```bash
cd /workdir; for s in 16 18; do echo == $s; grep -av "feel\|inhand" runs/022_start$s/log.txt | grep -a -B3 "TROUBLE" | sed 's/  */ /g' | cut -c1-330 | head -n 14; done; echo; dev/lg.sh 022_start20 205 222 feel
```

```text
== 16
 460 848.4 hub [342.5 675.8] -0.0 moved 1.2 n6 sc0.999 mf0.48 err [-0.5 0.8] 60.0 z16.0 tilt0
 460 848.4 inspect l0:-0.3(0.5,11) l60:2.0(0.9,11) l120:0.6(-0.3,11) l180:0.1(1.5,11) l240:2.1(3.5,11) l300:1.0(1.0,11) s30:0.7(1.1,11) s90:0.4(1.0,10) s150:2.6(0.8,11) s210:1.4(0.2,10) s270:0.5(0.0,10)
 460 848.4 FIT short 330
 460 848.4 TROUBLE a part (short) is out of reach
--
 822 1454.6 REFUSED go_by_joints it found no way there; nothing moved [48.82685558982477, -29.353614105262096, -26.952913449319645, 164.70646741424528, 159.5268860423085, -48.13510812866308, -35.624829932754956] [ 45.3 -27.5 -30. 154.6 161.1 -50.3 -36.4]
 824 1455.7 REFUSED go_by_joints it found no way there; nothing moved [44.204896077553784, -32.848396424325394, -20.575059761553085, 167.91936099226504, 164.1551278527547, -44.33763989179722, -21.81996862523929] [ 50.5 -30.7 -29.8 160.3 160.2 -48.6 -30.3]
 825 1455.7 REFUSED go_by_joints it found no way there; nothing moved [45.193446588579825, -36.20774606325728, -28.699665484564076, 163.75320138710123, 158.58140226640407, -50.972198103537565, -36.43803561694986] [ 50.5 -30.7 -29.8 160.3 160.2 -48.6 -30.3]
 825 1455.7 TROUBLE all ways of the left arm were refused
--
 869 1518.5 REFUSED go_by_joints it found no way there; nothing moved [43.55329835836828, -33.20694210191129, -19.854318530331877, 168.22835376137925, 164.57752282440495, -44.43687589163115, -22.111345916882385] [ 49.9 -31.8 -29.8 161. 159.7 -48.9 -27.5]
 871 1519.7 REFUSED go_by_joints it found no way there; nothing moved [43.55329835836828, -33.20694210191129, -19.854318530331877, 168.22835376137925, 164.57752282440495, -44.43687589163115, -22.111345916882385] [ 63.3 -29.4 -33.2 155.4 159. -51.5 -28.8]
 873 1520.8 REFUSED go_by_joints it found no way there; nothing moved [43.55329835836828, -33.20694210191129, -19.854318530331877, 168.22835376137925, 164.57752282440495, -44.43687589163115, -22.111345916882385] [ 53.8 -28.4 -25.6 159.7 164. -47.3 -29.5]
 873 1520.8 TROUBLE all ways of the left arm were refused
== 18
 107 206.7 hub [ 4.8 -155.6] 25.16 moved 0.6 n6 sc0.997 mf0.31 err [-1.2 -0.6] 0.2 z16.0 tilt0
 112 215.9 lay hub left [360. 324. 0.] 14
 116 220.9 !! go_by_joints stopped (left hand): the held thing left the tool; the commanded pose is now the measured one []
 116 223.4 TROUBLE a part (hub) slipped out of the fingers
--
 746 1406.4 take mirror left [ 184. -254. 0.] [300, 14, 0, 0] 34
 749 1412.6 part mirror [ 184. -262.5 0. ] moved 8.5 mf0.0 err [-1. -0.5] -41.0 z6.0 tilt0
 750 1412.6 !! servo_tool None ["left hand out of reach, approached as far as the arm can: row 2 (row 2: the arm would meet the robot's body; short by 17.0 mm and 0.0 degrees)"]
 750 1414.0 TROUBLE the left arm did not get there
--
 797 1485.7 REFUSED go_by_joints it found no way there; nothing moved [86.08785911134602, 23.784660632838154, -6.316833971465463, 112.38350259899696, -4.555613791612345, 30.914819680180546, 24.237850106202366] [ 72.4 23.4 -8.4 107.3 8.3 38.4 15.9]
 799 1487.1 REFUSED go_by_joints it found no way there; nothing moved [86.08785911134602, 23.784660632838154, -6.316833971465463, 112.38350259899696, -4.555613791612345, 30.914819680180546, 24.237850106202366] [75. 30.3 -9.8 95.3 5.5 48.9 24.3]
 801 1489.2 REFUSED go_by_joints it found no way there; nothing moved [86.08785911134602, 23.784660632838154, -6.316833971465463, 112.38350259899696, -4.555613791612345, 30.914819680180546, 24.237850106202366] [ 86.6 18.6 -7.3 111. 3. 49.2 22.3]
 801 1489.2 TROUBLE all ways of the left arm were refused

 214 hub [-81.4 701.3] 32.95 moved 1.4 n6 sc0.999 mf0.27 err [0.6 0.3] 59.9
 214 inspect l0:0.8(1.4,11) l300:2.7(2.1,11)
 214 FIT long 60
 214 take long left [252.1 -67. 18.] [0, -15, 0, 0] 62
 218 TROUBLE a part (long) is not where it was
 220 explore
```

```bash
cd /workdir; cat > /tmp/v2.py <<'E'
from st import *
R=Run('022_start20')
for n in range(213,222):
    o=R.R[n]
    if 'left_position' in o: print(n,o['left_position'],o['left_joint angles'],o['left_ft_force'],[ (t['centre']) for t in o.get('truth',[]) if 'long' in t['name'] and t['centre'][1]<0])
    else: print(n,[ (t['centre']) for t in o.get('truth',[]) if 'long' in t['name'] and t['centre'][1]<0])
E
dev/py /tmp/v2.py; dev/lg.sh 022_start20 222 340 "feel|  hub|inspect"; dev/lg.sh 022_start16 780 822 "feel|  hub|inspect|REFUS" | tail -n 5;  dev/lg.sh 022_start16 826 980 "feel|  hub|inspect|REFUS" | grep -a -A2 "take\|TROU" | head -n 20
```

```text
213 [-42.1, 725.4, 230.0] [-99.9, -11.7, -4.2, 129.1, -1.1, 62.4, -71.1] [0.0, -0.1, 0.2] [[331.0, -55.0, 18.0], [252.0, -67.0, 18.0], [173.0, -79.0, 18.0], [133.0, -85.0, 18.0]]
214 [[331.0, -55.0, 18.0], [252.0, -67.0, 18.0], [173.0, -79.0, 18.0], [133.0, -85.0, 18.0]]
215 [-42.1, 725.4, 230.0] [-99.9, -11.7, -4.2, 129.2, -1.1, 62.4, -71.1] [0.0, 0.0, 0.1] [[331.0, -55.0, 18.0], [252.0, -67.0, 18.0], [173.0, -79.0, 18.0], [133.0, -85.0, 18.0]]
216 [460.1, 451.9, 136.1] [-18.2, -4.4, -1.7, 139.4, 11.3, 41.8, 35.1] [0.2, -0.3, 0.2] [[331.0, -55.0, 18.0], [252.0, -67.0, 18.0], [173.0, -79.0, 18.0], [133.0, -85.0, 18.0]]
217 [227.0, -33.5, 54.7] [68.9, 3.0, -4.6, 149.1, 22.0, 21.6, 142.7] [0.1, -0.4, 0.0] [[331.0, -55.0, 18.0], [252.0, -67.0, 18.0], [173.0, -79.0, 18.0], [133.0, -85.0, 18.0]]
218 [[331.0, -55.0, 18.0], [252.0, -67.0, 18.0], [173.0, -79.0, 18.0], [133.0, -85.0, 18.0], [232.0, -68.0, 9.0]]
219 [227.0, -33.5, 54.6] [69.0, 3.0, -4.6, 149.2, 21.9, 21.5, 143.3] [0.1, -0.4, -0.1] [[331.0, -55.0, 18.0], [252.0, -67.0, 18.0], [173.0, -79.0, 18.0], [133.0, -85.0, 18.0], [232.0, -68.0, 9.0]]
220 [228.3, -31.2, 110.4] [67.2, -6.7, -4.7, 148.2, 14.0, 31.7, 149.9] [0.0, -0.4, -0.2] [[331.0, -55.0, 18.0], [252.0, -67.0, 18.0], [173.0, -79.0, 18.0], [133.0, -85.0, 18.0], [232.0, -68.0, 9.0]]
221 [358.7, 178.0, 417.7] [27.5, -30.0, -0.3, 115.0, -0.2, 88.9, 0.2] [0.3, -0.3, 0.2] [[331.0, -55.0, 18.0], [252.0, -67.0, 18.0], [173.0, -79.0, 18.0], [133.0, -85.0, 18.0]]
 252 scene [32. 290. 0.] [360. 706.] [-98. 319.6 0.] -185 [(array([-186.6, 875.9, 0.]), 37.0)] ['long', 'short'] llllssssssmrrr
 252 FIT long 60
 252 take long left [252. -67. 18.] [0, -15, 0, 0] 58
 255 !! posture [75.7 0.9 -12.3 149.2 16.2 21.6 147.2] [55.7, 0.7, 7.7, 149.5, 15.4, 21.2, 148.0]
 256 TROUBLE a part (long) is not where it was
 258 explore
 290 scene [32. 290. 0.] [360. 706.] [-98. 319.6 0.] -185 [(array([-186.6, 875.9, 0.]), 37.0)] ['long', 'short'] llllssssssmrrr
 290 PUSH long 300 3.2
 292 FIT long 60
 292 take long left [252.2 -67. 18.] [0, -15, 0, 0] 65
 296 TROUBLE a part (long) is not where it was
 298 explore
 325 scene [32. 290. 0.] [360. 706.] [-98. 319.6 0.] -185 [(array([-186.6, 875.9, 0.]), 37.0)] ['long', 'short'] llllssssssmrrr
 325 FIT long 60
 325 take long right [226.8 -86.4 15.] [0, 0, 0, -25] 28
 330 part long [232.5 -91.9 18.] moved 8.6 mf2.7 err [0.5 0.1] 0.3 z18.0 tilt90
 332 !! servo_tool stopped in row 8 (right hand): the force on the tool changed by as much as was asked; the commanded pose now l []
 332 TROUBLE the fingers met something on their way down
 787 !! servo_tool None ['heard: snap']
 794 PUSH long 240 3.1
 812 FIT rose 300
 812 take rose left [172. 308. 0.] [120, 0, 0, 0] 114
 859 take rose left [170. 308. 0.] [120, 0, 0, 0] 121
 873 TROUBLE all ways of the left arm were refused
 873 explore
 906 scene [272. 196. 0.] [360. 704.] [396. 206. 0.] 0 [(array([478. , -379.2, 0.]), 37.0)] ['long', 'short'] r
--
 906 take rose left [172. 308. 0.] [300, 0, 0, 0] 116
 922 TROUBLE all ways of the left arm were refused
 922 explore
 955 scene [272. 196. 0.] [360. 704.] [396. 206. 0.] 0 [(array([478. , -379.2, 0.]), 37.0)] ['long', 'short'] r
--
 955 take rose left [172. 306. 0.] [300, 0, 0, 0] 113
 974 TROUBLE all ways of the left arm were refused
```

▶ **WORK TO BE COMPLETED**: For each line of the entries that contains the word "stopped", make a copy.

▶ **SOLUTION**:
 116 220.9 !! go_by_joints stopped (left hand): the held thing left the tool; the commanded pose is now the measured one []
 332 !! servo_tool stopped in row 8 (right hand): the force on the tool changed by as much as was asked; the commanded pose now l []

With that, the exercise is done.